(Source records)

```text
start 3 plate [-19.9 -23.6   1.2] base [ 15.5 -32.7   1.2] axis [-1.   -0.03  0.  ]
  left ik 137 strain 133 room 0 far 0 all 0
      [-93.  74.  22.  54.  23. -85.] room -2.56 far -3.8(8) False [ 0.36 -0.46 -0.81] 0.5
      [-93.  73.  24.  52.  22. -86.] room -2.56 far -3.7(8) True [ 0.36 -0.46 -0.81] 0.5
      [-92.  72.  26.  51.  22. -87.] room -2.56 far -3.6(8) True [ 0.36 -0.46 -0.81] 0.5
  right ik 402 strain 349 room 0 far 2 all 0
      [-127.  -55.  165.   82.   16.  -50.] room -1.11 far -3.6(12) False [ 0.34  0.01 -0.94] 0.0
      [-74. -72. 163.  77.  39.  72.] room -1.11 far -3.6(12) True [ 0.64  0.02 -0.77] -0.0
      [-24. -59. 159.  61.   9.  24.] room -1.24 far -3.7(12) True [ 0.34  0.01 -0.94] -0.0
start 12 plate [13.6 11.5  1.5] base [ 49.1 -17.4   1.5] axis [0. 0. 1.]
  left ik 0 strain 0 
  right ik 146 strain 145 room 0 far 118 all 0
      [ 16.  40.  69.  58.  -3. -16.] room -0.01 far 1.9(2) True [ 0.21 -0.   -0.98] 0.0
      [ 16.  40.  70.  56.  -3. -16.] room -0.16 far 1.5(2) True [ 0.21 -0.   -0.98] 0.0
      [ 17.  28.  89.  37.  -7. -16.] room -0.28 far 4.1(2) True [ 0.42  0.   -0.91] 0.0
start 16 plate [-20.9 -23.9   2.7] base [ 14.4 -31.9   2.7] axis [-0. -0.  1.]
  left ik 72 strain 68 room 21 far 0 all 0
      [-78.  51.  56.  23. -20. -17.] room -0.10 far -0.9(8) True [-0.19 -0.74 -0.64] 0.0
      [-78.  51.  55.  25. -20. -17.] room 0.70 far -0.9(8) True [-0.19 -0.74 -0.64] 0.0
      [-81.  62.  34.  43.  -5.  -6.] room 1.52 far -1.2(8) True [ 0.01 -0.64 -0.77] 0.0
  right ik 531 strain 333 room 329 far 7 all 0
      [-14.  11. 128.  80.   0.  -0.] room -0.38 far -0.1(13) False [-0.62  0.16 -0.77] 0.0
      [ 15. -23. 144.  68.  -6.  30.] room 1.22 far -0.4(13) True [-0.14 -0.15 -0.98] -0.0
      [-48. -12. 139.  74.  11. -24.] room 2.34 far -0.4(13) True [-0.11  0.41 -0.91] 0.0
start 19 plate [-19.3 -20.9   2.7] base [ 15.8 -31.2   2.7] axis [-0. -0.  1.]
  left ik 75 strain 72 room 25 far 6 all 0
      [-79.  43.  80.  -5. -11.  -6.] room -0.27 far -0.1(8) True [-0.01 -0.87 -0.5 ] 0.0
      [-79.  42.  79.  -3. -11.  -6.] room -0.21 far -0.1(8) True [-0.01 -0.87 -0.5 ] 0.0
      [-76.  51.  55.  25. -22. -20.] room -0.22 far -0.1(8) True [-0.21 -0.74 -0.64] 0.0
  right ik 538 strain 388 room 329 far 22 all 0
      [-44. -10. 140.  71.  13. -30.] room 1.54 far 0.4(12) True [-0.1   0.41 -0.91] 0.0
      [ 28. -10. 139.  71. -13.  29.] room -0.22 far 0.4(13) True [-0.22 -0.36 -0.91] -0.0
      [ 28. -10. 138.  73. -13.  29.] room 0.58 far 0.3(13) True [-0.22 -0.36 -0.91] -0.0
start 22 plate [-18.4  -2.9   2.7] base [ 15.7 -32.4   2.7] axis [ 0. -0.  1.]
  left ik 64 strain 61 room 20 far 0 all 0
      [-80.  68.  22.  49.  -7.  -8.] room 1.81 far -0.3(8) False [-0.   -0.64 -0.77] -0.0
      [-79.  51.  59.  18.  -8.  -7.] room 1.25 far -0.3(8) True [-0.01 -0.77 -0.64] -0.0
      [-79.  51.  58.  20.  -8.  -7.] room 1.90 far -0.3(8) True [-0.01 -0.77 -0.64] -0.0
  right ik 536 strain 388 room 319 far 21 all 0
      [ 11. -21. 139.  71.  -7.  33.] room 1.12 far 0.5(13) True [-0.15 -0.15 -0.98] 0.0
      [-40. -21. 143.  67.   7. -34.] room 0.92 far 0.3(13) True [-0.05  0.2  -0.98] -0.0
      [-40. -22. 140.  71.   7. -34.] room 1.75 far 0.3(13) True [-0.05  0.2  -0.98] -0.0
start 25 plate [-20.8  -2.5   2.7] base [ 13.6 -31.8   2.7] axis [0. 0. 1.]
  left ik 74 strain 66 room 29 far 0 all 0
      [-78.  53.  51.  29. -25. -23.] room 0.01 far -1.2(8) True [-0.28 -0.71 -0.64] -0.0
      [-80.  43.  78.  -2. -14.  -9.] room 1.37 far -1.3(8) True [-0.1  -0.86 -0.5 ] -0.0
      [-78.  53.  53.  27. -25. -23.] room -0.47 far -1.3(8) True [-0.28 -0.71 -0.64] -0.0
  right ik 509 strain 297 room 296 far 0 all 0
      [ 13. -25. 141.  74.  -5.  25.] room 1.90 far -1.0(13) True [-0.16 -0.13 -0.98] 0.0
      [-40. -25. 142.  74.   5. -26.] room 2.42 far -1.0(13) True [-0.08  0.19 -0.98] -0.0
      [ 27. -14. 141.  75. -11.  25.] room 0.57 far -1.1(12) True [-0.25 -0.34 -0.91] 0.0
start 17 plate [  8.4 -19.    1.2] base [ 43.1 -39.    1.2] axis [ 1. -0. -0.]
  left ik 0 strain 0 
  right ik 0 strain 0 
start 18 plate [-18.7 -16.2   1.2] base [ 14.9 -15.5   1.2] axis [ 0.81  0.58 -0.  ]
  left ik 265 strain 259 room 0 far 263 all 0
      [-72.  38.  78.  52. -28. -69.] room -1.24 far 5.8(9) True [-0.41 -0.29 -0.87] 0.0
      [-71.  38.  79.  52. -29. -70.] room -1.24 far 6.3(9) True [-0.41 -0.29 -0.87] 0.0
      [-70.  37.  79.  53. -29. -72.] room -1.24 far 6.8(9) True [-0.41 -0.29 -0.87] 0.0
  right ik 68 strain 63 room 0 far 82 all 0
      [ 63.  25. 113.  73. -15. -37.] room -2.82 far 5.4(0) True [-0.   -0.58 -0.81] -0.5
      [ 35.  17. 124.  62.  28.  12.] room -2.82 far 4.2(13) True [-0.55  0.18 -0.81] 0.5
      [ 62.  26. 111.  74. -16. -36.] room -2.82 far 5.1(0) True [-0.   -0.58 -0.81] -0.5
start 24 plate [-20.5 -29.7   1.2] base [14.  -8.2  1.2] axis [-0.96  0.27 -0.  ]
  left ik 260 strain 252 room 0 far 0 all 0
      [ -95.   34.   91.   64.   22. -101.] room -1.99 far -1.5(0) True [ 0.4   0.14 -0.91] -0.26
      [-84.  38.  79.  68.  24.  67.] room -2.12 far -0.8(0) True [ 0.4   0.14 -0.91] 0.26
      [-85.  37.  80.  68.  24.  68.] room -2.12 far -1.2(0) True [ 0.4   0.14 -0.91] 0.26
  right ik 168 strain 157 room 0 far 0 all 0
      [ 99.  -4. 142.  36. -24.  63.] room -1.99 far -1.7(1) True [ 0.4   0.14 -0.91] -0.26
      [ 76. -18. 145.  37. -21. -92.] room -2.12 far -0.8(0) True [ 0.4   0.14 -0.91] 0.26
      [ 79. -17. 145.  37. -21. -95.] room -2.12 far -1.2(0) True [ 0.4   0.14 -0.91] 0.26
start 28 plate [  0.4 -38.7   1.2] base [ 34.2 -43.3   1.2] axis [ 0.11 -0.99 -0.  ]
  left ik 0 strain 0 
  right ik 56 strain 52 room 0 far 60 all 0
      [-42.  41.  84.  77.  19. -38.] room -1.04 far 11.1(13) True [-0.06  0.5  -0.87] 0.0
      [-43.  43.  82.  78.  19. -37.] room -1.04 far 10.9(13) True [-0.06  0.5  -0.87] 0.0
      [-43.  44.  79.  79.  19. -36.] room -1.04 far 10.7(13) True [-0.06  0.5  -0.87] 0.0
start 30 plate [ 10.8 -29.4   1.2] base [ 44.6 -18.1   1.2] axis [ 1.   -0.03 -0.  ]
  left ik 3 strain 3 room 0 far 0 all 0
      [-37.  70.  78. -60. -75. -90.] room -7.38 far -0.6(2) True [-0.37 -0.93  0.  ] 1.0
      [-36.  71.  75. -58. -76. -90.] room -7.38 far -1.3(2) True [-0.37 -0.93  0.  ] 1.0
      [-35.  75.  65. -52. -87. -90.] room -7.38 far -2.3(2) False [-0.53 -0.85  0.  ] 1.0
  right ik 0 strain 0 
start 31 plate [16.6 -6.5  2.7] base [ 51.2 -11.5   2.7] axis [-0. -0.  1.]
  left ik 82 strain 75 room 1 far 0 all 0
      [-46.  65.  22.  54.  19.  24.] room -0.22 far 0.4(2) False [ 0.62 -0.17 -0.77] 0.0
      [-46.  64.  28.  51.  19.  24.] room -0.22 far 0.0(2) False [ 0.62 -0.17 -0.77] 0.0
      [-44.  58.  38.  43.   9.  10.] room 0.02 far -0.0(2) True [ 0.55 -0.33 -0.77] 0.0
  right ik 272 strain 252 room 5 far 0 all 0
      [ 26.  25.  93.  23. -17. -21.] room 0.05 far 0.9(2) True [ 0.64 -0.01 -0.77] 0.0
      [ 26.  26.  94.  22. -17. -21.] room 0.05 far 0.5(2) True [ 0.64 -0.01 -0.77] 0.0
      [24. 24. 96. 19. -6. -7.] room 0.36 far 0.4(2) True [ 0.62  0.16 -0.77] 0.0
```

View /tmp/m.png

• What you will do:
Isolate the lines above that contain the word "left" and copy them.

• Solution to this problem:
  left ik 137 strain 133 room 0 far 0 all 0
  left ik 0 strain 0 
  left ik 72 strain 68 room 21 far 0 all 0
  left ik 75 strain 72 room 25 far 6 all 0
  left ik 64 strain 61 room 20 far 0 all 0
  left ik 74 strain 66 room 29 far 0 all 0
  left ik 0 strain 0 
  left ik 265 strain 259 room 0 far 263 all 0
  left ik 260 strain 252 room 0 far 0 all 0
  left ik 0 strain 0 
  left ik 3 strain 3 room 0 far 0 all 0
  left ik 82 strain 75 room 1 far 0 all 0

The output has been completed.